XII South Asian Games
- Host city: canceled
- Nations: N/A
- Athletes: N/A
- Events: canceled

= 2013 South Asian Games =

The 2013 South Asian Games, officially the XII South Asian Games, was a scheduled multi-sport event to take place in Guwahati and Shillong, India. With this edition of the Games, India became the second country to host the Games three times (the previous editions being held in Kolkata in 1987 and Madras in 1995), after Bangladesh. It was also the first time that Delhi hosted the Games. The Games witnessed a change in the original host country, and faced delays which pushed back the conduct of the Games by several months.

==Host change==

Originally, as per tradition of bringing the Games to each and every country of South Asia, Bhutan was selected to host the 12th edition of the Games. However, at the 41st South Asian Olympic Council held at Dhaka in February 2010, Bhutan expressed its inability to host the Games. So, to replace Bhutan, Delhi stepped in as host of the Games. Indian Olympic Association President Suresh Kalmadi officially received the SAG flag in Dhaka after the 11th edition of the Games drew to a close on 9 February 2010. The Sports Ministry of India said, in an official press statement, that Delhi had been chosen as host so that the sport infrastructure built for the 2010 Commonwealth Games remains in use.

==Delay==

Initially, the Games were expected to be held in October, 2012. However, during the General Body meeting of the Indian Olympic Association (IOA) on 16 December 2011, it was decided to postpone the Games to February, 2013. The primary concern highlighted was that the original plan meant that the Games would be held only two months after the 2012 Summer Olympics, a fact which made athletes uncomfortable. In addition, the Delhi Government had stated that "accommodation would be a problem during October–November". In April 2012, the IOA sent letters to all the National Olympic Committees (NOCs) of South Asia, announcing that the Games will be held for eight days beginning from 13 February 2013; further discussions would take place at an all-NOC meeting in Moscow. President of the Nepal Olympic Committee Dhruba Bahadur Pradhan also reported about the proposed additions of fencing, equestrian, gymnastics and the triathlon to the Games schedule. As of January 2013, host city and dates of the games were not yet confirmed.

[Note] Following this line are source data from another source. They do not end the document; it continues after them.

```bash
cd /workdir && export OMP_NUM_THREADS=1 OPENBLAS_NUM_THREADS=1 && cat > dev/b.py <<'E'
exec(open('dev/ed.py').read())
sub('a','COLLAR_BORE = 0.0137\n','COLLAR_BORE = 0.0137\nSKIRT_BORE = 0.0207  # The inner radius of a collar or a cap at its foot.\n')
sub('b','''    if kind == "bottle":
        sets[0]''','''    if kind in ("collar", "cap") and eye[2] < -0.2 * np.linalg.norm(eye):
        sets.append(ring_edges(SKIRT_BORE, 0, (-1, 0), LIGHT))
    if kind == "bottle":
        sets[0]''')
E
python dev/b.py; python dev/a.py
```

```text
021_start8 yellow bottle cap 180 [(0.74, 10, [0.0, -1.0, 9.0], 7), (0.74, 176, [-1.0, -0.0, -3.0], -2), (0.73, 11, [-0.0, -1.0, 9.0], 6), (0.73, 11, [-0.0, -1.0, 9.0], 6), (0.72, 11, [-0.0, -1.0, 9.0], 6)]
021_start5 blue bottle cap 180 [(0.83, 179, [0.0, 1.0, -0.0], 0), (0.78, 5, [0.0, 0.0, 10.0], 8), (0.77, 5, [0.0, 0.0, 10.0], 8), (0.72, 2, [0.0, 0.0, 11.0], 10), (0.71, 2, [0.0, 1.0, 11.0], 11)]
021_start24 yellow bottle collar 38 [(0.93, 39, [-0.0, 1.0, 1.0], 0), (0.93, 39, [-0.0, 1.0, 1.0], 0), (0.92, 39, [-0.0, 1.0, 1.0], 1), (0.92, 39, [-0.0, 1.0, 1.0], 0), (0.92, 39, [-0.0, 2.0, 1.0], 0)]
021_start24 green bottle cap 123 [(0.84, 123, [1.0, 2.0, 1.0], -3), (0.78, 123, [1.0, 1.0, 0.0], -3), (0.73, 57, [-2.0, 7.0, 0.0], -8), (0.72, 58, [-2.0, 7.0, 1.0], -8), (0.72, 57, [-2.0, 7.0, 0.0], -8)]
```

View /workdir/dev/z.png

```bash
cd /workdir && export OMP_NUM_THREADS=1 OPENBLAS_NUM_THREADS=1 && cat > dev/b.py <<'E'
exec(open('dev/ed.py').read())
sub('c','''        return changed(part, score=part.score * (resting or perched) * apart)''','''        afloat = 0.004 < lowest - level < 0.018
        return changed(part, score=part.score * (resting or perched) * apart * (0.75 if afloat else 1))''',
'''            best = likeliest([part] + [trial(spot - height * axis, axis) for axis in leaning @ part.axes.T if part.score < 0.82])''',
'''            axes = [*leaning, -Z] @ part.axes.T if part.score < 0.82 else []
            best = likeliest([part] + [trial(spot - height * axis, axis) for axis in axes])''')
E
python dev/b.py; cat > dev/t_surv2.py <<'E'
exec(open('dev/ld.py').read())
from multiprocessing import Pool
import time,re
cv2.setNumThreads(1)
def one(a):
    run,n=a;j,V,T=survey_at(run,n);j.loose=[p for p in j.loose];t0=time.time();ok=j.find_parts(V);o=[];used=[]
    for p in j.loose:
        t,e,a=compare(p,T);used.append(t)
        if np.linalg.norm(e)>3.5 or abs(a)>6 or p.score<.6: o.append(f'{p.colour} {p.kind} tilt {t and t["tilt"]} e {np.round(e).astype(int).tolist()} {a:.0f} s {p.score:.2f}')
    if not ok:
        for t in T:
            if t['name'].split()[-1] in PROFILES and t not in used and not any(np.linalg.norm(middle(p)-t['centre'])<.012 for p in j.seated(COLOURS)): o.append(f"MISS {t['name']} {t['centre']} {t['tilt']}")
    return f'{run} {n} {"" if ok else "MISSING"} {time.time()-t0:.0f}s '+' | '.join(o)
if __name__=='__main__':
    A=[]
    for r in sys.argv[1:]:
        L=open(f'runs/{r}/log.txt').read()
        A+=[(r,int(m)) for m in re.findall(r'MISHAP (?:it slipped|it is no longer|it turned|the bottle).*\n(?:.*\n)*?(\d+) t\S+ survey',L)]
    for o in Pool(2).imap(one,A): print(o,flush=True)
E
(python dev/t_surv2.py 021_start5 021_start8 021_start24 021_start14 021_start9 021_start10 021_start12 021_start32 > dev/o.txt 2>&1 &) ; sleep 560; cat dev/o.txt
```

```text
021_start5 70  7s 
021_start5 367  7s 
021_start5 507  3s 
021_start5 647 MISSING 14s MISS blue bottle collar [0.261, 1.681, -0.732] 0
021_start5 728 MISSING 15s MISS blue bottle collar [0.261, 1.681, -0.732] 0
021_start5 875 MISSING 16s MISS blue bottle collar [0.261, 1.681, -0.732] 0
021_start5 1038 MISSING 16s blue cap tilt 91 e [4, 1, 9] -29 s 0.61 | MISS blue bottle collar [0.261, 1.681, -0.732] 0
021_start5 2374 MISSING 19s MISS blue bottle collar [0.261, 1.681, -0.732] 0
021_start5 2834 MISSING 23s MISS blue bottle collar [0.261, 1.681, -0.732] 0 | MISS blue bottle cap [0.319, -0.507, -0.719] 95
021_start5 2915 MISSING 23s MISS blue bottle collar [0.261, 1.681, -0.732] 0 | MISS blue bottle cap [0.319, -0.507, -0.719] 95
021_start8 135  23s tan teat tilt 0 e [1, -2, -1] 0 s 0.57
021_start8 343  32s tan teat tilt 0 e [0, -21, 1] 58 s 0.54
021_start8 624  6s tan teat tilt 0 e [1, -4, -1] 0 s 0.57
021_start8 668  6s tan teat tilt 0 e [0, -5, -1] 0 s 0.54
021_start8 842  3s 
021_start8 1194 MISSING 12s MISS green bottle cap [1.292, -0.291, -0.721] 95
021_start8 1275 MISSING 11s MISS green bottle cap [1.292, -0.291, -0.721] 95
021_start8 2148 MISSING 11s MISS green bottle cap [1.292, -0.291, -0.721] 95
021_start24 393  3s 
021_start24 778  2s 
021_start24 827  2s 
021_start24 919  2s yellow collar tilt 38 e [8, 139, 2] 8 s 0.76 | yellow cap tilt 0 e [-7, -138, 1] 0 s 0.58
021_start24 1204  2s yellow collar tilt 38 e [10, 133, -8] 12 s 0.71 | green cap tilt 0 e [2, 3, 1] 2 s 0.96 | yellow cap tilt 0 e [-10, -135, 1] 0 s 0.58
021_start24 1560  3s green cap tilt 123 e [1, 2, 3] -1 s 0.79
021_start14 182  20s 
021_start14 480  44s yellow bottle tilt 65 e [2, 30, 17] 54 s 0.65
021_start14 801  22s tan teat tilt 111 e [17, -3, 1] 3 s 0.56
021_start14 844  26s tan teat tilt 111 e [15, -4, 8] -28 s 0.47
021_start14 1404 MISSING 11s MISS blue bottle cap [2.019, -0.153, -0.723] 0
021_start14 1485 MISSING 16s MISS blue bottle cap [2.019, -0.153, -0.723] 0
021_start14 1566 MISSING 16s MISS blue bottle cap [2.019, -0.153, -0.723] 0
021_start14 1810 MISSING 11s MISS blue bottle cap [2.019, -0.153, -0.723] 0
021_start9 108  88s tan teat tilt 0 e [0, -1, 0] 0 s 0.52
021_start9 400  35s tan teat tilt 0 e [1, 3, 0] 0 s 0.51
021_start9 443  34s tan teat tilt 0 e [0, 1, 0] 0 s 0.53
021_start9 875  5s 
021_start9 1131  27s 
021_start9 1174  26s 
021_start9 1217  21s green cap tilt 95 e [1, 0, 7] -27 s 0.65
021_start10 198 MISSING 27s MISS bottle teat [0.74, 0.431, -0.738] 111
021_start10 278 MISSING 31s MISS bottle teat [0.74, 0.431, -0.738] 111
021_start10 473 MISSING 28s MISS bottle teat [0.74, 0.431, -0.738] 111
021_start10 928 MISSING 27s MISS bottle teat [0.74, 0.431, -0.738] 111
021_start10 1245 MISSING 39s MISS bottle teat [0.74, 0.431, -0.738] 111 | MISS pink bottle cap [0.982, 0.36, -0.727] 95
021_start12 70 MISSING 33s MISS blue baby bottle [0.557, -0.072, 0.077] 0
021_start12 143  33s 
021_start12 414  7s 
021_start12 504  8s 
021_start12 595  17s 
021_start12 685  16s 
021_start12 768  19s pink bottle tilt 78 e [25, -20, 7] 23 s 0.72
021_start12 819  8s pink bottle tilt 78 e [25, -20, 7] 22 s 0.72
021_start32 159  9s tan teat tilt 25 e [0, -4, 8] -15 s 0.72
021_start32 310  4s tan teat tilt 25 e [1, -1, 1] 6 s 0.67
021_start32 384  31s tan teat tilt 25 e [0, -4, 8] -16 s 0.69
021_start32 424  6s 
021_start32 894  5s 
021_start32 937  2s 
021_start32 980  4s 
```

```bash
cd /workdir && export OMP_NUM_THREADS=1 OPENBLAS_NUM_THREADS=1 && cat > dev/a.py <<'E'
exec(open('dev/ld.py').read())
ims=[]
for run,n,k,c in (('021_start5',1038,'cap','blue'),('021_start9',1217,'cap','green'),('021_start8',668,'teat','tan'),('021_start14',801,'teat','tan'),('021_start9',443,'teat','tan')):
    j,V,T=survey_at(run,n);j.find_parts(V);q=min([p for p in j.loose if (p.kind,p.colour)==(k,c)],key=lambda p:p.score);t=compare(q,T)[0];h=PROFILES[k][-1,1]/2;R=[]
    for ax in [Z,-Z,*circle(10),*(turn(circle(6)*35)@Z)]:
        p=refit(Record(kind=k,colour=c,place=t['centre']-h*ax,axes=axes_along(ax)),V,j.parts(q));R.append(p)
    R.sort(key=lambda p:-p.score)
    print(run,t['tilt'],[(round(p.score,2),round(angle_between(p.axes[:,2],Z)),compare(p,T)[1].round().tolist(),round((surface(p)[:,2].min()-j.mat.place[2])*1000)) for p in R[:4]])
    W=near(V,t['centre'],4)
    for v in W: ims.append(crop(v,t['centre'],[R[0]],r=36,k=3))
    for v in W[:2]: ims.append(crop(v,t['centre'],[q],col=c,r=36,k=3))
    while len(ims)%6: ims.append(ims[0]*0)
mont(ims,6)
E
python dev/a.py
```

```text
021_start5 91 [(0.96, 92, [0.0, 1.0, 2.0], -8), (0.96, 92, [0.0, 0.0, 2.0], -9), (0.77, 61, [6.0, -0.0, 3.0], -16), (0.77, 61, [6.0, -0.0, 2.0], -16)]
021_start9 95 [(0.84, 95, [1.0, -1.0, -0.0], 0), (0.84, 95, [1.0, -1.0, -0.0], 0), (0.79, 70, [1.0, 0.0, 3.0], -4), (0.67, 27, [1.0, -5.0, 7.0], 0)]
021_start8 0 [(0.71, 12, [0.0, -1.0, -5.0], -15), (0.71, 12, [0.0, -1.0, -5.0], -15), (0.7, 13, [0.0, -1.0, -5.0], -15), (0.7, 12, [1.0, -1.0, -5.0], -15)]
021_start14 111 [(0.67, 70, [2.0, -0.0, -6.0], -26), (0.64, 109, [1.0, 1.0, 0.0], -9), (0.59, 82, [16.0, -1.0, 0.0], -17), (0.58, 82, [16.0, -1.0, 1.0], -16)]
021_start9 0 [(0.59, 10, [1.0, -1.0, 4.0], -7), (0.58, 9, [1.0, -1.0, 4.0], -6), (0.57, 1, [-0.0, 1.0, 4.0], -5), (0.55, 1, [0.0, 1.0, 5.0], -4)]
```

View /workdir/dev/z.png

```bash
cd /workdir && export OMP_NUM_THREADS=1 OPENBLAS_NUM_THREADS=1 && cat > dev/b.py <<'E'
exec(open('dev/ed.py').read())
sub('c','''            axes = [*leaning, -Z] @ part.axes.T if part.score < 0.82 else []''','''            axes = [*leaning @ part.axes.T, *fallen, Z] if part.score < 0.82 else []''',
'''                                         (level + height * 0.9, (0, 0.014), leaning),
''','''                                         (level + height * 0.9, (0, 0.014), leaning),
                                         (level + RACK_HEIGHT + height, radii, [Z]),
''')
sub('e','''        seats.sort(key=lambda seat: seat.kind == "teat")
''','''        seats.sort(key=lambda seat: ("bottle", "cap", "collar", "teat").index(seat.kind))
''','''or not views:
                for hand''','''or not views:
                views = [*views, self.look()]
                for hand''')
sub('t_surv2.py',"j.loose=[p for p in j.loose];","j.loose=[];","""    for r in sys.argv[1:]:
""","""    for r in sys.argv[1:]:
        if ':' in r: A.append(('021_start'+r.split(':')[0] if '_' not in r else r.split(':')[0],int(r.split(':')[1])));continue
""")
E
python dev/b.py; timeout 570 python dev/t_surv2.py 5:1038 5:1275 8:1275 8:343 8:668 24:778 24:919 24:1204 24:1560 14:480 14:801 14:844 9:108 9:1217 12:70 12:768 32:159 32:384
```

The International Olympic Committee banned the Indian Committee in March for political interference (the national government played a role in Olympic officials' selection). This delayed the event further as the ban was only lifted in May and the possibility of a low-cost edition of the games was raised among ongoing hosting discussions and poor relations with neighboring Pakistan due to the 2013 India–Pakistan border incidents.

Two years later, on 11 February 2014, the International Olympic Committee decided to lift the ban. Up until now, the Indian side competed in Olympic events such as the Winter Olympic Games as independent participants.